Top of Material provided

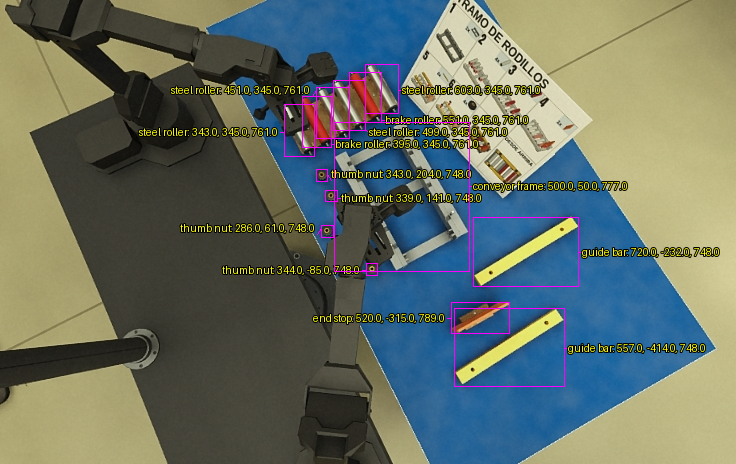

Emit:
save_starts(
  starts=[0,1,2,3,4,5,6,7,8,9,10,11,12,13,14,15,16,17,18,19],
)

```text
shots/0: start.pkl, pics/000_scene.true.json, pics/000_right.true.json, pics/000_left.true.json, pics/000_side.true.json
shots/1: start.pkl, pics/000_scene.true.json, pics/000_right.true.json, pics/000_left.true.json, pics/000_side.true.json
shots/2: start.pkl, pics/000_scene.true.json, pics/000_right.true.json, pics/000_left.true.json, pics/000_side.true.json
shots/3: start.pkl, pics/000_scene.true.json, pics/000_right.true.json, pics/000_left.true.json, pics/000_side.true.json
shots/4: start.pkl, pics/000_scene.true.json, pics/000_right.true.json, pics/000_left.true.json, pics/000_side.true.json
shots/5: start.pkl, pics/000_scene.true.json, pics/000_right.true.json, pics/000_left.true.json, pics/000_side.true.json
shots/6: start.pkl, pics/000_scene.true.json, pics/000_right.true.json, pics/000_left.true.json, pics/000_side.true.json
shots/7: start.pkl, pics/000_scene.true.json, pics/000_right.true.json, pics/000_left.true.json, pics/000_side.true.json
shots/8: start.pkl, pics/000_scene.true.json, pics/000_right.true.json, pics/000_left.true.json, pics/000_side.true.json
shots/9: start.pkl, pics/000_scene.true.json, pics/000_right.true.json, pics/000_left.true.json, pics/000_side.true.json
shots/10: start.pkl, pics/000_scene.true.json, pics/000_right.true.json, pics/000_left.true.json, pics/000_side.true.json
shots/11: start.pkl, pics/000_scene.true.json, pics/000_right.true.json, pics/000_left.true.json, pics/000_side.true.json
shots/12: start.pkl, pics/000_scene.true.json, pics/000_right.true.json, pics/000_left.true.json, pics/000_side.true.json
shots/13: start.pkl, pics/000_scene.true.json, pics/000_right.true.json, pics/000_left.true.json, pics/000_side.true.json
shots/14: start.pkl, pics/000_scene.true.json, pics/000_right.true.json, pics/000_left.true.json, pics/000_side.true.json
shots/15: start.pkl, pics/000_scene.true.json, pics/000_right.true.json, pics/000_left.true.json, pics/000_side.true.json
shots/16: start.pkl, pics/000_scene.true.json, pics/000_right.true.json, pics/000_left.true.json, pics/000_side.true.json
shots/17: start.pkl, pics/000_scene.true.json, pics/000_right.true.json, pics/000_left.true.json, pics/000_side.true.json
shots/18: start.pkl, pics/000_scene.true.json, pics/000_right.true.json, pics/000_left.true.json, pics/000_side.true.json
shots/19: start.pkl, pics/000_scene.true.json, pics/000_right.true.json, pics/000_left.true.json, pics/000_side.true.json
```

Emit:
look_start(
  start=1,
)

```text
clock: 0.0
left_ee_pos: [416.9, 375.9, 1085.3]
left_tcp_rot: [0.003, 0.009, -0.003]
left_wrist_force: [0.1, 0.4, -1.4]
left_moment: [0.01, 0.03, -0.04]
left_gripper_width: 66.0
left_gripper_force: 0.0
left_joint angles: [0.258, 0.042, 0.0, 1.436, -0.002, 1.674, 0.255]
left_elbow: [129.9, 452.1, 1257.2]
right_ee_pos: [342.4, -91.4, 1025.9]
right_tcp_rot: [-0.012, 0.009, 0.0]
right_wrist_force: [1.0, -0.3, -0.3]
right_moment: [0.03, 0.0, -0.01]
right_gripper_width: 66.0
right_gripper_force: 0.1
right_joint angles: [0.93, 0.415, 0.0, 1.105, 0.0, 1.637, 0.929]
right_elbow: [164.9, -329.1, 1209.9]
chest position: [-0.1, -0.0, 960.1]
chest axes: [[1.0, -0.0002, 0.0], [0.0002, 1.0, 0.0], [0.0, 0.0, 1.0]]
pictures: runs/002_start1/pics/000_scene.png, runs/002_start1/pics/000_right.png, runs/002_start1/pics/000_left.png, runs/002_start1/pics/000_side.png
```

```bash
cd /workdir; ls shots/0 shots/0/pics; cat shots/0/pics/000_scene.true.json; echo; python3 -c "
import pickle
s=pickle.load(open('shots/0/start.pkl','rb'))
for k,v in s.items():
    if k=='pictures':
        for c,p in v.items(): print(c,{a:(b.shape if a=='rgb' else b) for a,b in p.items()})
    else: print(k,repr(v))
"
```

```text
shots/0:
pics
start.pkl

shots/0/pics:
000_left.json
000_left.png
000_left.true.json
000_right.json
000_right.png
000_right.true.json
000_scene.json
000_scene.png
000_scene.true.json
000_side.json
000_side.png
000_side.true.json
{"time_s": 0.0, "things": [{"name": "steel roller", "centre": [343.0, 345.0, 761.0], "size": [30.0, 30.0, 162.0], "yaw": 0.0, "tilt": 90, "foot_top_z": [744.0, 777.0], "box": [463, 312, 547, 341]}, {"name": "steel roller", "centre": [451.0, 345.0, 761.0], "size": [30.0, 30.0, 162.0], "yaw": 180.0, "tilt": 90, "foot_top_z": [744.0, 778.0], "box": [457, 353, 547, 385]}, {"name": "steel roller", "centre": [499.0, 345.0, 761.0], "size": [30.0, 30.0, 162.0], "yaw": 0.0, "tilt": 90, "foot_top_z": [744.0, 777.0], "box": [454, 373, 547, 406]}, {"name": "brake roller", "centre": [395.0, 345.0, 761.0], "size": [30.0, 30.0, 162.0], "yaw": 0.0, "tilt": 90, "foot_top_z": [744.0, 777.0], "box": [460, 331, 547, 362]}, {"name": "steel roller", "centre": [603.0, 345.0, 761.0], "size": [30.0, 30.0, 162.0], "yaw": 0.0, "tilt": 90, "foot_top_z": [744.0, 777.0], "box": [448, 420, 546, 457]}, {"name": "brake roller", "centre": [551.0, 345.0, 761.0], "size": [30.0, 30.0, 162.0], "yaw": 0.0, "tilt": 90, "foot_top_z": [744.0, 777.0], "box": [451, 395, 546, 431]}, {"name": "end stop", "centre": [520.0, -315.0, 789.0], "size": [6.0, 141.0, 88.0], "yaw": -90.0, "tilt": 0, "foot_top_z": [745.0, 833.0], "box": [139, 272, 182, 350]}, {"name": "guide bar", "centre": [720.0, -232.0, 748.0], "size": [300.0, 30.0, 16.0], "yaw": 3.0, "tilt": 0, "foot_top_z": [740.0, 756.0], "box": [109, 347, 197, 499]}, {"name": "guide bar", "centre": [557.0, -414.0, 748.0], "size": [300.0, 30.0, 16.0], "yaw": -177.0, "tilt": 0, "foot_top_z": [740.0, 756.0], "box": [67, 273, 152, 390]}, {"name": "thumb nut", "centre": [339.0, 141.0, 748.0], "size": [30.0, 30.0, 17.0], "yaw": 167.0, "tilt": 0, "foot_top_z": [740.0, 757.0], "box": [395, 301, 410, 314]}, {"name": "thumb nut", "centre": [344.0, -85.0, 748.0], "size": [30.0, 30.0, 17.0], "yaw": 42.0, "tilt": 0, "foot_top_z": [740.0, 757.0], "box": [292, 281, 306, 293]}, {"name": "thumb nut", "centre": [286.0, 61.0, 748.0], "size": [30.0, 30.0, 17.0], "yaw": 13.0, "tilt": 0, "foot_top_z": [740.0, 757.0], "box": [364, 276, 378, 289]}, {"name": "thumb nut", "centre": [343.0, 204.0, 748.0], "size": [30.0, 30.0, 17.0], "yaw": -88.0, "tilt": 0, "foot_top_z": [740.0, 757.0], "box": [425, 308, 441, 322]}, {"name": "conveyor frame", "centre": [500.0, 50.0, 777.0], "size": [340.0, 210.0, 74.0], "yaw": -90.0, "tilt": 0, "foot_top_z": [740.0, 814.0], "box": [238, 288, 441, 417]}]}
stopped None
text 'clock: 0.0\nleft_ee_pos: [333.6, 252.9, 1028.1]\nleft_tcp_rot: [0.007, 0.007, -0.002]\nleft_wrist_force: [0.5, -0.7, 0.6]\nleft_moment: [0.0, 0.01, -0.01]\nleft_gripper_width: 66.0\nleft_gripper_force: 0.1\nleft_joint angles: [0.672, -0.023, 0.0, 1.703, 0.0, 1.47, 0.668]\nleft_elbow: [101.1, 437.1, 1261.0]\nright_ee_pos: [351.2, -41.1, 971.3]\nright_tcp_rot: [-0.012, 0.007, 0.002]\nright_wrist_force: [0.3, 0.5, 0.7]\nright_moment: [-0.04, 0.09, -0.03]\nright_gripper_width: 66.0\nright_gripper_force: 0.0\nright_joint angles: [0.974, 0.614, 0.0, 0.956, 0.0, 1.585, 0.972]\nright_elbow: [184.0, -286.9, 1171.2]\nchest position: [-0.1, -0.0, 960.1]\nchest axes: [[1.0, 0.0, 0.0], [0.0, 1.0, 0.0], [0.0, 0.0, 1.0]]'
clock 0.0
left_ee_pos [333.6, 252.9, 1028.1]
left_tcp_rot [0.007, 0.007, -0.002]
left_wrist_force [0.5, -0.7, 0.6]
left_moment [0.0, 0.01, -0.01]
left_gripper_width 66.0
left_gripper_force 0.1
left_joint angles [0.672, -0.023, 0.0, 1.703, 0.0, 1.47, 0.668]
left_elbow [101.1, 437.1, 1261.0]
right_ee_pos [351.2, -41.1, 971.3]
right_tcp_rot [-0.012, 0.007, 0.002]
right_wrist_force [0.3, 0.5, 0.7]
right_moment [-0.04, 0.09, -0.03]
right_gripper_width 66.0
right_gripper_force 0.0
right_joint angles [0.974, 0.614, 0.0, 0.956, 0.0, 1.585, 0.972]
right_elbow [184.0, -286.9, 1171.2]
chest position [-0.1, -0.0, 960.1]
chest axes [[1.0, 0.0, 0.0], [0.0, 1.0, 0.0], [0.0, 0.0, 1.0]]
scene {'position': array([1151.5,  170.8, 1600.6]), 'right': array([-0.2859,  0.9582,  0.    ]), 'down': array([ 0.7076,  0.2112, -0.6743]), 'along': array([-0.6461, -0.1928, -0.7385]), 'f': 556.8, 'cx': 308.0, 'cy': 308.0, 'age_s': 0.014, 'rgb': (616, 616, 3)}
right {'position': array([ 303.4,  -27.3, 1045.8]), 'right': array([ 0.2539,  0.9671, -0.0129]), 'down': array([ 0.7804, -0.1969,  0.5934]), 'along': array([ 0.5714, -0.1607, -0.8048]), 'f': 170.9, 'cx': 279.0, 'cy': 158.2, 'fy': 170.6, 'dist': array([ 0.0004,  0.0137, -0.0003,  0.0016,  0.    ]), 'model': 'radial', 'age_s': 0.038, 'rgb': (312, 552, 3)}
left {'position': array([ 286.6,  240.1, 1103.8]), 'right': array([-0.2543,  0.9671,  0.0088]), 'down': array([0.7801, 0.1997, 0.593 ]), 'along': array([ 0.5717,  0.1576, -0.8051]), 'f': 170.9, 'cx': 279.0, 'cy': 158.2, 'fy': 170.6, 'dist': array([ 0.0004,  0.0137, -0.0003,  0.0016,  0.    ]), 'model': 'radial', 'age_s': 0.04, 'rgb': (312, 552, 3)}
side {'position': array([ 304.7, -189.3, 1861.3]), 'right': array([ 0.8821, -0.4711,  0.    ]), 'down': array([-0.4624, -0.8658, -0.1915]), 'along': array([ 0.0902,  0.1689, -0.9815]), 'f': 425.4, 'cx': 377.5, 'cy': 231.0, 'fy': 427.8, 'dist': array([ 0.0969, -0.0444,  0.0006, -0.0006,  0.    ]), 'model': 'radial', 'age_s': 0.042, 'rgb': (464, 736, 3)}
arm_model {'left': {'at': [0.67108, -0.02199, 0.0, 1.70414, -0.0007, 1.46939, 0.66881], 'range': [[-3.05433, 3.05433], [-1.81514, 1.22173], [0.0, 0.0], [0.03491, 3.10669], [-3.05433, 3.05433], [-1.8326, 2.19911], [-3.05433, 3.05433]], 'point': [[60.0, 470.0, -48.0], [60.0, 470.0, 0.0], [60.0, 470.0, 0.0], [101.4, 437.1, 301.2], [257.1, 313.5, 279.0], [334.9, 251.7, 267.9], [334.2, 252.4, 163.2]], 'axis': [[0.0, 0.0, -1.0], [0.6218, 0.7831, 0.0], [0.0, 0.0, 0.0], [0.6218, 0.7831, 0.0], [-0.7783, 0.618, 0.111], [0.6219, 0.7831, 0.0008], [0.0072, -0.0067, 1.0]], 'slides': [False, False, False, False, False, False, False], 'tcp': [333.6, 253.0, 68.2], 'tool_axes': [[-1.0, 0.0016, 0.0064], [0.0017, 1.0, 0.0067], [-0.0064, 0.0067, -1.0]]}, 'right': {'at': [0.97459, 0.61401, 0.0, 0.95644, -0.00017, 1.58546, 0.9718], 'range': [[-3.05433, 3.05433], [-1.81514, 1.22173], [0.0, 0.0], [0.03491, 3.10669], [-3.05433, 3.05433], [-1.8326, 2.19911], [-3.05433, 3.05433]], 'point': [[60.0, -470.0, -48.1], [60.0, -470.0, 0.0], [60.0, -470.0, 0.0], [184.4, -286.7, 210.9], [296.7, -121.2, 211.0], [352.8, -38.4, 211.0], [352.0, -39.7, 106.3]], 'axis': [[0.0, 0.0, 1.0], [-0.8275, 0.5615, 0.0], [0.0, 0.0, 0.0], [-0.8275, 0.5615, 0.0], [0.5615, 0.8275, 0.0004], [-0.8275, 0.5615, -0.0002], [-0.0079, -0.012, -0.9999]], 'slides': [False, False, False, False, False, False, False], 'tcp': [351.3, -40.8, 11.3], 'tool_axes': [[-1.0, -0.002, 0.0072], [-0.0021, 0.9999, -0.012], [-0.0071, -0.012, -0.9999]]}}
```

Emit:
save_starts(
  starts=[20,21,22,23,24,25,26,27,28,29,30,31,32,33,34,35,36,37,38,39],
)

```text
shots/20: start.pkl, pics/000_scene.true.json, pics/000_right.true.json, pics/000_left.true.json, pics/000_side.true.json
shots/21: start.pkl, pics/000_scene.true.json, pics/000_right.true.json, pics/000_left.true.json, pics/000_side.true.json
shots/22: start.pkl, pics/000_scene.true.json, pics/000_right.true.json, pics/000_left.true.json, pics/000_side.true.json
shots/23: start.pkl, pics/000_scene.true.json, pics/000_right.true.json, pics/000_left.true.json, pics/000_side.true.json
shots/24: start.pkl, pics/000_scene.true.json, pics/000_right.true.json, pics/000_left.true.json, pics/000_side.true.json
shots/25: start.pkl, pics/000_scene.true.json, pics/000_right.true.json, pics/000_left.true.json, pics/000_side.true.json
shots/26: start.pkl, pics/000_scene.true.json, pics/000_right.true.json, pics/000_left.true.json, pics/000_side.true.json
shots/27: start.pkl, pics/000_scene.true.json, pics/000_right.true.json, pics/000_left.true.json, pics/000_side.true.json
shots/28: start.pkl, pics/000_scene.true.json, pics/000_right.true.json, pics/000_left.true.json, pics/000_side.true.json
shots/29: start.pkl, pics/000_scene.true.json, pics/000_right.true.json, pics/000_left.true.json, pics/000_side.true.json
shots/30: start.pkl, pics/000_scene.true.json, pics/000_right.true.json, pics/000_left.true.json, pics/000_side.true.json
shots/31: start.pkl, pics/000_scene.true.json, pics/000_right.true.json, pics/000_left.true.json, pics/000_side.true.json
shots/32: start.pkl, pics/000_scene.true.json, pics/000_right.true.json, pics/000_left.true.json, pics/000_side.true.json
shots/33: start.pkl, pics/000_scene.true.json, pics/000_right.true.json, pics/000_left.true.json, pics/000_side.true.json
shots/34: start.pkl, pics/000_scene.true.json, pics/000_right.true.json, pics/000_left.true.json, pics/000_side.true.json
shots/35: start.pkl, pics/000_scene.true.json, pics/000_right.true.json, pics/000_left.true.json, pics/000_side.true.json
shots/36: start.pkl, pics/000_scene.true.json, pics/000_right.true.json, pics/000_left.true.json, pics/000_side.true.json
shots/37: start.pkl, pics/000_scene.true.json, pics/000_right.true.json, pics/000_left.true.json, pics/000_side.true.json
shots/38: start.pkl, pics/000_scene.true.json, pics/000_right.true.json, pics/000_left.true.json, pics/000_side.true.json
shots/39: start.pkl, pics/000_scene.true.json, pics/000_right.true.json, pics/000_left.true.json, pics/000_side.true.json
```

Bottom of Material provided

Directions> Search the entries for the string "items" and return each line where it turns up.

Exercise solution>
for k,v in s.items():
        for c,p in v.items(): print(c,{a:(b.shape if a=='rgb' else b) for a,b in p.items()})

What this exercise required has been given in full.